Recognising that vaccines may work less well with age explains why enhanced formulations exist and why older adults are prioritised for several immunizations. This entry describes the principles and evidence for reference and education; the specific vaccines, formulations, and timing recommended for older adults are set by current guidelines and individual clinical assessment.

Epidemiology

Older adults experience the highest rates of severe outcomes from influenza and pneumococcal disease and a rising incidence of herpes zoster with age, making them a priority group for immunization.

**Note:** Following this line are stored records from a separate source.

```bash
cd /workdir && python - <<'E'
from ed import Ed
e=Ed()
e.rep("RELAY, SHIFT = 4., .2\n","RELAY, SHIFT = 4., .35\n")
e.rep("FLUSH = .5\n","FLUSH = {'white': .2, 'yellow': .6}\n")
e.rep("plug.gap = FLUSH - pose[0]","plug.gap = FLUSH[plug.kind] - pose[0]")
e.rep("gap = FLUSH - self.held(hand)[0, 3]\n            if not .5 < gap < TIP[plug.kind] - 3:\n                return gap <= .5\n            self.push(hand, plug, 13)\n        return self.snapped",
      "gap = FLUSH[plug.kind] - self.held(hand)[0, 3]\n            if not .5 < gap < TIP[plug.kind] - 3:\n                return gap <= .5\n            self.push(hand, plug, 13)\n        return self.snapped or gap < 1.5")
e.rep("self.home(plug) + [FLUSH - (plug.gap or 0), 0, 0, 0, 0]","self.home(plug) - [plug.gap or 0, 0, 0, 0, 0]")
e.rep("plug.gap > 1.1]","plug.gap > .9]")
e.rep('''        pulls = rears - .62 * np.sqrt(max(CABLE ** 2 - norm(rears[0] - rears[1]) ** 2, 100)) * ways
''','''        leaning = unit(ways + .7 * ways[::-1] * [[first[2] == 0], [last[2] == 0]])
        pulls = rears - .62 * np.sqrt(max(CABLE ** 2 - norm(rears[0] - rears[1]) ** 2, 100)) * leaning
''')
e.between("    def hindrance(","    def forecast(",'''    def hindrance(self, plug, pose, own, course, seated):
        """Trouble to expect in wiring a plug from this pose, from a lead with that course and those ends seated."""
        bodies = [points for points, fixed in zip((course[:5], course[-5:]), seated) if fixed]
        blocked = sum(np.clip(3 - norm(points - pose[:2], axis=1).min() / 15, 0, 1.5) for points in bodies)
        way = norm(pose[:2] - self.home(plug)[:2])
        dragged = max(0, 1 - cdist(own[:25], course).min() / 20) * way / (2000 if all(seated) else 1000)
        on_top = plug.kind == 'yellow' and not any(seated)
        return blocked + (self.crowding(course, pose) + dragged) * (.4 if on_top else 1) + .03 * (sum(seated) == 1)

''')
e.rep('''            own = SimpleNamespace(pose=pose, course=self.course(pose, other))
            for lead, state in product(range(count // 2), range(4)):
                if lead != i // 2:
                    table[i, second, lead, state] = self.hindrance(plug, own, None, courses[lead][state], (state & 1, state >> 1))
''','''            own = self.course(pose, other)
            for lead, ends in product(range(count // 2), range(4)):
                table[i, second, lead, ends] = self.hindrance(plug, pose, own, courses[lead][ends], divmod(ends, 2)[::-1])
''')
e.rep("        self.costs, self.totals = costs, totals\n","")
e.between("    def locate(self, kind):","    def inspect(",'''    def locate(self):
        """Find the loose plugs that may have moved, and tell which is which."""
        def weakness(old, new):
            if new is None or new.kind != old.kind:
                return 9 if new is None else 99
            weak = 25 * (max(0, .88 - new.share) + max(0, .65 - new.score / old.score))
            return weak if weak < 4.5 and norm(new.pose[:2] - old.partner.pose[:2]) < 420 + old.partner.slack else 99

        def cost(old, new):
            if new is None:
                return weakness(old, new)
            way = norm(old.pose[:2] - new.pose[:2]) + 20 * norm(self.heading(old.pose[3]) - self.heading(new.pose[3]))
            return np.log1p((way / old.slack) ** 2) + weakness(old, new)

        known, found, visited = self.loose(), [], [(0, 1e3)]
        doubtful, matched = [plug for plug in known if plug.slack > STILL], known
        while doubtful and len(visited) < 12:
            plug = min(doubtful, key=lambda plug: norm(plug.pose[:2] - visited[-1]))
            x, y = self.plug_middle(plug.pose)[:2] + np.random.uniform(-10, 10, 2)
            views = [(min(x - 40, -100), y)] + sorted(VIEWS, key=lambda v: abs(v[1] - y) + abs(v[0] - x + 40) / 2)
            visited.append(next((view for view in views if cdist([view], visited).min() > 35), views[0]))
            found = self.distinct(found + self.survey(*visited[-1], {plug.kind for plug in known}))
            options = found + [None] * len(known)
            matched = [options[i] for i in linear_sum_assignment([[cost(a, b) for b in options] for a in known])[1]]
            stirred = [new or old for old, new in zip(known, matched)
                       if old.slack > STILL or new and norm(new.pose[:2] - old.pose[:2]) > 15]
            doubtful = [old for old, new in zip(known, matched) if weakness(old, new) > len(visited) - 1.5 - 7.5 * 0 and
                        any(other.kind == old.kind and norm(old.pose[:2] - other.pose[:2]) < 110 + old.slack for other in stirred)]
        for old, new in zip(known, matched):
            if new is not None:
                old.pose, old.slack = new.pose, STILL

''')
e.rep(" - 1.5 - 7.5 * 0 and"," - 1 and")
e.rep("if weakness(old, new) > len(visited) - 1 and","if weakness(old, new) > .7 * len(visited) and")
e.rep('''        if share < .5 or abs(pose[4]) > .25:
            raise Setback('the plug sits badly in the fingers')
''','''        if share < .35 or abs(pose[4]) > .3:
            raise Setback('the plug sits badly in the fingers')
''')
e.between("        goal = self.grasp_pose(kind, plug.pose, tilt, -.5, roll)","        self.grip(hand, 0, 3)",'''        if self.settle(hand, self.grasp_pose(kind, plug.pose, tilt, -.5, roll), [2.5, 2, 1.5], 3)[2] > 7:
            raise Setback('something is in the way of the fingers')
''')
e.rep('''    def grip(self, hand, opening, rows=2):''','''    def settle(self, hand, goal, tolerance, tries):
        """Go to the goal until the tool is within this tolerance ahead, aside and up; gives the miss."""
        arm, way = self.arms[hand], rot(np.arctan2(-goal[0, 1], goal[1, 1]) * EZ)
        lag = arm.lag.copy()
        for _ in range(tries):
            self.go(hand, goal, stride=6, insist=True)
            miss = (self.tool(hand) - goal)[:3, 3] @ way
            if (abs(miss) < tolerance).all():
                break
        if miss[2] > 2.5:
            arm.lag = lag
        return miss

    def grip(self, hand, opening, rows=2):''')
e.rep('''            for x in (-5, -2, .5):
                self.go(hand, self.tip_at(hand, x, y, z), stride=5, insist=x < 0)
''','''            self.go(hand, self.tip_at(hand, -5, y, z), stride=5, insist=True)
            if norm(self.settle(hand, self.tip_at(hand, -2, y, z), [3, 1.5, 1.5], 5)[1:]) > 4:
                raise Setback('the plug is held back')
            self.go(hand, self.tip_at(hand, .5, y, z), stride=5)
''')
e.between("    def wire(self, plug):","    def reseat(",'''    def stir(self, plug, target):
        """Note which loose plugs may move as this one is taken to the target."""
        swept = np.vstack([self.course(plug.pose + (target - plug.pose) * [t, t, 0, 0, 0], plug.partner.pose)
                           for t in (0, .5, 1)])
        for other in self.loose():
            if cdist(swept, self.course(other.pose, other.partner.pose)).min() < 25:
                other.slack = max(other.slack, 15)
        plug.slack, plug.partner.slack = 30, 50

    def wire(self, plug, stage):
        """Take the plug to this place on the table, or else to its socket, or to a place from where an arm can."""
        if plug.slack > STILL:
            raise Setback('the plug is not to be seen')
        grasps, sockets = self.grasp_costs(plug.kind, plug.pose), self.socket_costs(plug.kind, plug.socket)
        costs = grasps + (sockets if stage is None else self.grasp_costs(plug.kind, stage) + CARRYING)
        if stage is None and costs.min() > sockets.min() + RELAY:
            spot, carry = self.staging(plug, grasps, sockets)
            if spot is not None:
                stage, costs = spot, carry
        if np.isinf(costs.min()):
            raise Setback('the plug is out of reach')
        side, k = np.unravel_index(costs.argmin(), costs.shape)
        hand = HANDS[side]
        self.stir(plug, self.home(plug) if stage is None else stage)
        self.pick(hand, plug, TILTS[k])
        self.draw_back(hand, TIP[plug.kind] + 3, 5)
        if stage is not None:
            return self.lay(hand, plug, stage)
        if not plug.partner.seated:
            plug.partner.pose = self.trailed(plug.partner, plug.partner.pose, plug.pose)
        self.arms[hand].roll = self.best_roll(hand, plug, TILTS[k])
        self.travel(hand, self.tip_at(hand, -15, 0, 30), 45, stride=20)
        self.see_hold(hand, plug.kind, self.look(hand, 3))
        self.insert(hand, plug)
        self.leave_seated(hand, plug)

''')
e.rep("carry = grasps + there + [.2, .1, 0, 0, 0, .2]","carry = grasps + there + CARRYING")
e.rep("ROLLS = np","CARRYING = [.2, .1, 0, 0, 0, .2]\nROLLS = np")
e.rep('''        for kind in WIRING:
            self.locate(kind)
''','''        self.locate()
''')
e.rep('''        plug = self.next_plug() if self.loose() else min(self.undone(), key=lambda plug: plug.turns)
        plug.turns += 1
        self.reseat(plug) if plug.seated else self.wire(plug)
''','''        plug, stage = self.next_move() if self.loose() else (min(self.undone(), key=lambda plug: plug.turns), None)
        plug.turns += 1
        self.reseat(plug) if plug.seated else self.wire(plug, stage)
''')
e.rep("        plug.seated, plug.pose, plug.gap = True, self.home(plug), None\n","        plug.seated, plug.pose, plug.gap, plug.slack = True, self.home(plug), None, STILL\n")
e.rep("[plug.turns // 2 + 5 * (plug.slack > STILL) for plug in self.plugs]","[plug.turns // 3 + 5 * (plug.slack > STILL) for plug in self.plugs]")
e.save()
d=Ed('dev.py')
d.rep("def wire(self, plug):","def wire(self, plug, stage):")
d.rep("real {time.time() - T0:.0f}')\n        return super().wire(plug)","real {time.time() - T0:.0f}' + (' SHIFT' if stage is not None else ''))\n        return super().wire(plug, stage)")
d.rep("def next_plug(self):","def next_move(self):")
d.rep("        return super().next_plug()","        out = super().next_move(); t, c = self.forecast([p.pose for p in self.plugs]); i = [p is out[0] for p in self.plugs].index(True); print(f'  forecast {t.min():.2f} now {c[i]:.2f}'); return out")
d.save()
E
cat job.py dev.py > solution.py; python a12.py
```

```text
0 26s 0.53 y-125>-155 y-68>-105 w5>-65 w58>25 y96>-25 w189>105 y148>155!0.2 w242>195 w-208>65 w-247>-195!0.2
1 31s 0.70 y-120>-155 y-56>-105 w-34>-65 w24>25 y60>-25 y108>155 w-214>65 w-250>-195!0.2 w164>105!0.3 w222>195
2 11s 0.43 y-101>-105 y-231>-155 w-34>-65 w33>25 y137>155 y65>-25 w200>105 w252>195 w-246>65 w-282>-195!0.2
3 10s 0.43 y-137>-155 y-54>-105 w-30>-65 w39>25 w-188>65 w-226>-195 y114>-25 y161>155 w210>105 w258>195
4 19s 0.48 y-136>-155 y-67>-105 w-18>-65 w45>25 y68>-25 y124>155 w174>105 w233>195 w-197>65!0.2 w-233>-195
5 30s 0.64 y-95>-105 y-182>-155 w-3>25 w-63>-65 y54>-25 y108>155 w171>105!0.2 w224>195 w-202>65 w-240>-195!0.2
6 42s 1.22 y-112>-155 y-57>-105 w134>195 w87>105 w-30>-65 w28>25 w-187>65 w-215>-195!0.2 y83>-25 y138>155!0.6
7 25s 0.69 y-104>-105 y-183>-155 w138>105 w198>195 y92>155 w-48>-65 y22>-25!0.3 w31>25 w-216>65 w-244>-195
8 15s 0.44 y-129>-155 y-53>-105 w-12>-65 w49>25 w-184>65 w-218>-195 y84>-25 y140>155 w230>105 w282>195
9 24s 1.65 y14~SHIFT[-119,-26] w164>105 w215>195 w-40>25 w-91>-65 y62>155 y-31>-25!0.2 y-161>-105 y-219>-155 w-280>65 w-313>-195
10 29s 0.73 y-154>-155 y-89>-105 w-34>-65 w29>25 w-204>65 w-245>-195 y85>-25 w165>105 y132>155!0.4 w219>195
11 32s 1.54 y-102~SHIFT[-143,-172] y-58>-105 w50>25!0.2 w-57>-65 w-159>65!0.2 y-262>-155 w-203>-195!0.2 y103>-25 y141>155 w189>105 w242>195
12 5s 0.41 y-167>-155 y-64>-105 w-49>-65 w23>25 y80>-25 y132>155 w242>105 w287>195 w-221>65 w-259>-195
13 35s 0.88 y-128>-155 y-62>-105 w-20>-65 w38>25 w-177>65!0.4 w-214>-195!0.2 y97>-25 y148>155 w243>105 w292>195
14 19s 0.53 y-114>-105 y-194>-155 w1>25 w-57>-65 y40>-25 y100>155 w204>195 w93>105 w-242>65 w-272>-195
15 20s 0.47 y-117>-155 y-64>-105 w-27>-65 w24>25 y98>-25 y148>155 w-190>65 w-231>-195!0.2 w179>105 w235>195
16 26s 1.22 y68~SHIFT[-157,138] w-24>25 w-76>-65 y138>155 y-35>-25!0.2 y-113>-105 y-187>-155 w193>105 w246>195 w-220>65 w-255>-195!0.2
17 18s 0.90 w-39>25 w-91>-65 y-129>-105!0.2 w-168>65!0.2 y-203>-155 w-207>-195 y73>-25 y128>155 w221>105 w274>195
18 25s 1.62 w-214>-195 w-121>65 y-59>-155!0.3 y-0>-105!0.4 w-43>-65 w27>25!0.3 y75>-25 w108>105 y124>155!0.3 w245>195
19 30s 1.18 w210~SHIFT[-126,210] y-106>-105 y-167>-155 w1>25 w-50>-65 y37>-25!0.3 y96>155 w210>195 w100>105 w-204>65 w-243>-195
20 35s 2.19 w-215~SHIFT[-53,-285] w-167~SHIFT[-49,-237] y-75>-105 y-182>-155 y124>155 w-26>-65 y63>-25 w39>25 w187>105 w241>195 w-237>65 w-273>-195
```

Trials and meta-analyses have quantified both the limits of standard vaccines and the gains from enhanced formulations in this population.

History

As populations aged, evidence accumulated that standard vaccines underperformed in the elderly, prompting the development and licensure of high-dose and adjuvanted influenza vaccines and, more recently, an adjuvanted subunit herpes zoster vaccine with high efficacy in older adults reported in 2015. These developments established enhanced immunization as a distinct strategy for ageing populations.

Debates

How much do enhanced vaccines improve real-world outcomes?
Enhanced formulations raise immunogenicity and, in trials, efficacy, but the magnitude of benefit on hard outcomes across diverse older populations and seasons remains an area of continued evaluation.

Key figures

  • Carlos DiazGranados
  • Anthony Cunningham
  • Michael Osterholm

Related topics

Seminal works

  • diazgranados-2014
  • lal-2015

Frequently asked questions

Why might a vaccine work less well in an older person?
Ageing weakens the immune system (immunosenescence), so the body often mounts a smaller and shorter-lasting response to a vaccine than it would in a younger adult.
What are high-dose and adjuvanted vaccines for?
They are designed to produce a stronger immune response in older adults, either by using more antigen or by adding a substance (adjuvant) that enhances the reaction, to compensate for a weaker baseline response.